Лорен шмыгнула носом.
– Мне было бы легче поверить в это, если бы ты перестала смотреть на меня как на пустое место.
– Ладно, извини. Просто меня выбесило, что ты начала писать Клер. Ты как будто…
– Нарушила правила, понимаю. Пообещай, что скажешь мне, если решишь начать поиски.
– Обещаю.
– И больше не будешь меня игнорить.
– А ты больше не будешь писать моей бывшей про мою личную жизнь?
– Это было один раз! Хорошо, не буду.
– Договорились.
– Я тебя люблю, – прошептала Лорен. – Даже несмотря на то, что ты порой и ведешь себя как свинюка.
– И я тебя люблю, даже несмотря на то что ты обзываешь меня свинюкой.
Не слишком похоже на обмен извинениями, однако в два часа ночи, да еще когда мир вращается с головокружительной быстротой, это можно считать неплохим началом новой страницы, решили сестры.
Хоакин
Выходные начались для него не лучшим образом. В пятницу после уроков, когда он уже направлялся к дверям, из своего кабинета выглянула школьный психолог.
– Хоакин, задержишься на минутку? – сказала она.
Он покрутил головой по сторонам, проверяя, нет ли поблизости какого-нибудь другого Хоакина. Откуда она вообще его знает? Обычно школьный психолог занимается новичками и выпускниками, которые планируют поступать в колледж. Хоакин издалека видел кипу заявлений о приеме: народ активно готовился выпорхнуть из гнезда и начать следующий этап жизни.
Какая ирония, подумалось ему, все стремятся поскорее покинуть дом, и только он один хочет остаться.
– Я увидела это, – сказала психолог, когда Хоакин наконец оказался в ее кабинете и сел, не обращая внимания на развешанные по стенам плакаты, вдохновенно убеждавшие его: «Ты можешь!», – и, конечно, сразу же вспомнила о тебе. Подумала, тебе пригодится! – с улыбкой добавила она.
Хоакин взглянул на протянутый ему лист бумаги. Распечатка из интернета, а статья, судя по дате, написана почти пять лет назад. Заголовок жирным шрифтом: «Как выйти из-под опеки. Полезные советы», и ниже: «Что необходимо знать об успешном взрослении… и не только!» Рядом с заголовком – рисунок ракеты.
– Вспомнили обо мне, – повторил Хоакин, сдерживая не то смех, не то плач – странное чувство, распиравшее грудь, давившее на легкие.
– Именно, – подтвердила психолог.
– Ну конечно же.
Хоакин прекрасно знал, что через три месяца ему исполняется восемнадцать, и в напоминаниях не нуждался. Он также помнил про льготы, полагавшиеся ему до двадцати одного года: пособие на жилье и питание, возможность получения стипендии, помощь в трудоустройстве. При всем том, однако, Хоакин буквально всю свою жизнь провел в системе, в которой обещанное никогда не выполнялось, так что он не собирался потратить следующие три года на погоню за Белым кроликом. Он всегда считал, что после школы сразу пойдет в армию, но теперь при мысли о том, что придется уехать из дома Марка и Линды, внутри у него все сжималось. Едва выйдя из кабинета психолога, Хоакин выбросил распечатку статьи в урну.

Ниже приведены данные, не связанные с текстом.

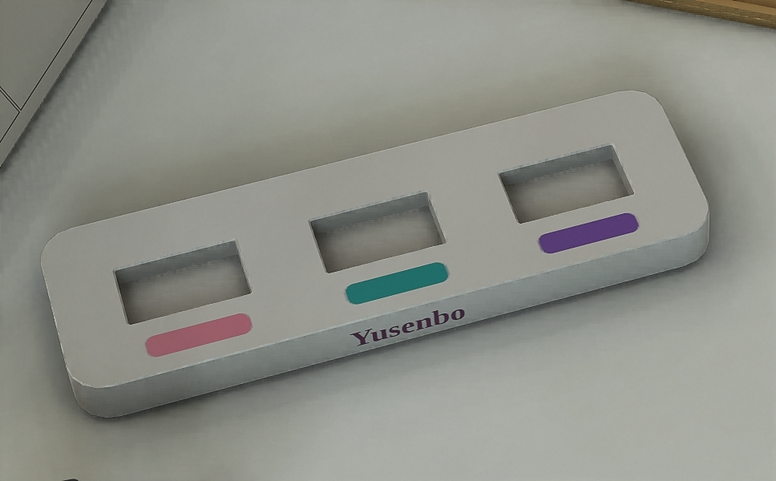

Когда он пришел в закусочную на встречу с Аной, их обычная кабинка оказалась занята, к тому же повсюду бегали дети. Хоакину хотелось вывернуться из собственной шкуры, так тесно ему в ней было.
– Я отказался от усыновления, – заявил он, как только официантка подала напитки. – Теперь можете кричать на меня весь оставшийся час.
Глаза у Аны расширились, и все же она спокойно принялась снимать бумажную обертку с соломинки.
– Я не собираюсь на тебя кричать, – сказала она нарочито ровным тоном. – Если таково действительно твое желание, меня это не огорчает. Я даже поздравлю тебя с тем, что ты наконец определился, чего хочешь.
– Но?
– Но, – продолжала Ана, – я сомневаюсь, что на самом деле это то, чего хочешь ты. Скорее, ты убежден, что этого желают Марк и Линда. Ты боишься их разочаровать и одновременно боишься, что сам в них разочаруешься, поэтому закрываешь тему, чтобы гарантированно избежать боли.
– Моя боль меня не волнует, – возразил Хоакин. – Я боюсь причинить боль им. Я не знаю, как среагирую, поэтому… – он сделал отодвигающий жест.
– Дистанцируешься? – подсказала Ана.
Вместо ответа Хоакин взял свою соломинку и принялся стучать ею по столу, пока обертка не сползла гармошкой. Непонятно отчего ему хотелось задеть Ану, поругаться с ней.